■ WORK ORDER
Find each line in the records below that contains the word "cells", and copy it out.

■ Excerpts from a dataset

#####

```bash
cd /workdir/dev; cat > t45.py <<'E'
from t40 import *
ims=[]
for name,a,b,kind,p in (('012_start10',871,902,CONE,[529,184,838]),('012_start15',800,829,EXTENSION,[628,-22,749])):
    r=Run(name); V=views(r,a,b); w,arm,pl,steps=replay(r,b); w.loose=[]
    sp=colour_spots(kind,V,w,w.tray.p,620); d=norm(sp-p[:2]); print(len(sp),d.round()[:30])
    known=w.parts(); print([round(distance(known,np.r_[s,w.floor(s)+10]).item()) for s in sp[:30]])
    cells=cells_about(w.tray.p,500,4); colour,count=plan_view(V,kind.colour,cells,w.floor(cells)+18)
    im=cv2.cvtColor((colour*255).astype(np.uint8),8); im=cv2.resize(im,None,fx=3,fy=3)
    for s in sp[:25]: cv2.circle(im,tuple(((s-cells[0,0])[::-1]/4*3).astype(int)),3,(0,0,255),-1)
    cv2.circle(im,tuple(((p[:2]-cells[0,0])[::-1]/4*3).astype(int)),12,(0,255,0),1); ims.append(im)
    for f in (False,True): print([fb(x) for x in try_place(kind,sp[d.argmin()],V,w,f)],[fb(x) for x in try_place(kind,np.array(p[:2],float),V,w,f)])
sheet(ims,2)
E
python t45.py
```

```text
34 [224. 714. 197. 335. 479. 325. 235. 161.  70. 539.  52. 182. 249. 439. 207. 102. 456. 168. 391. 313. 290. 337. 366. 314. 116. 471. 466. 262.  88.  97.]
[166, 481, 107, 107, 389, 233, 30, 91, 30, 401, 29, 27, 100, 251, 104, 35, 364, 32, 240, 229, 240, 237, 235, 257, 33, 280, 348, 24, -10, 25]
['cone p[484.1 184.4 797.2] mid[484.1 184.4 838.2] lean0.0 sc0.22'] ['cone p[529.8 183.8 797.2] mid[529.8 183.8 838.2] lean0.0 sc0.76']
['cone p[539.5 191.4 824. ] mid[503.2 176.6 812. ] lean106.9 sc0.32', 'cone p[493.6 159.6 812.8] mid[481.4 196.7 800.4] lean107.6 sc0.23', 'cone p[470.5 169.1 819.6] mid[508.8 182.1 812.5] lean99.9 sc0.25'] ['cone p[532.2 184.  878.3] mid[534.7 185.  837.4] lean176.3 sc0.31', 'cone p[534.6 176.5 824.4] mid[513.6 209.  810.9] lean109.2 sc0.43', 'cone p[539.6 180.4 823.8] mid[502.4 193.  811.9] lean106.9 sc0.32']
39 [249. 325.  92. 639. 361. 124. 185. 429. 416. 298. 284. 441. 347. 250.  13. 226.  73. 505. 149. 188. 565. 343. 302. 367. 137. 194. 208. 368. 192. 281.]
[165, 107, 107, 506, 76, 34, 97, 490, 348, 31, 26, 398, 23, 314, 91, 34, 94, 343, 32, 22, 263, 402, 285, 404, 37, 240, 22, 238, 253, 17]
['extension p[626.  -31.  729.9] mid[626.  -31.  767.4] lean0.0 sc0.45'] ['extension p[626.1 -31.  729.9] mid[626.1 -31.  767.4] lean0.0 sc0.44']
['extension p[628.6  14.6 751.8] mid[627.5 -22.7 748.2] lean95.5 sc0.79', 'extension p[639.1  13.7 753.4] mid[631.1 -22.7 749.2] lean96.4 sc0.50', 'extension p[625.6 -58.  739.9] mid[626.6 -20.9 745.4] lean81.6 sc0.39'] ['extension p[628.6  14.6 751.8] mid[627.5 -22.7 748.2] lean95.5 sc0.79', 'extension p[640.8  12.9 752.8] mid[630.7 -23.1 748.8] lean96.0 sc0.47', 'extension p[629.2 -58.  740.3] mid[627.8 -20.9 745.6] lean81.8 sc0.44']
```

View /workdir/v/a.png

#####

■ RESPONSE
    cells=cells_about(w.tray.p,500,4); colour,count=plan_view(V,kind.colour,cells,w.floor(cells)+18)
    for s in sp[:25]: cv2.circle(im,tuple(((s-cells[0,0])[::-1]/4*3).astype(int)),3,(0,0,255),-1)
    cv2.circle(im,tuple(((p[:2]-cells[0,0])[::-1]/4*3).astype(int)),12,(0,255,0),1); ims.append(im)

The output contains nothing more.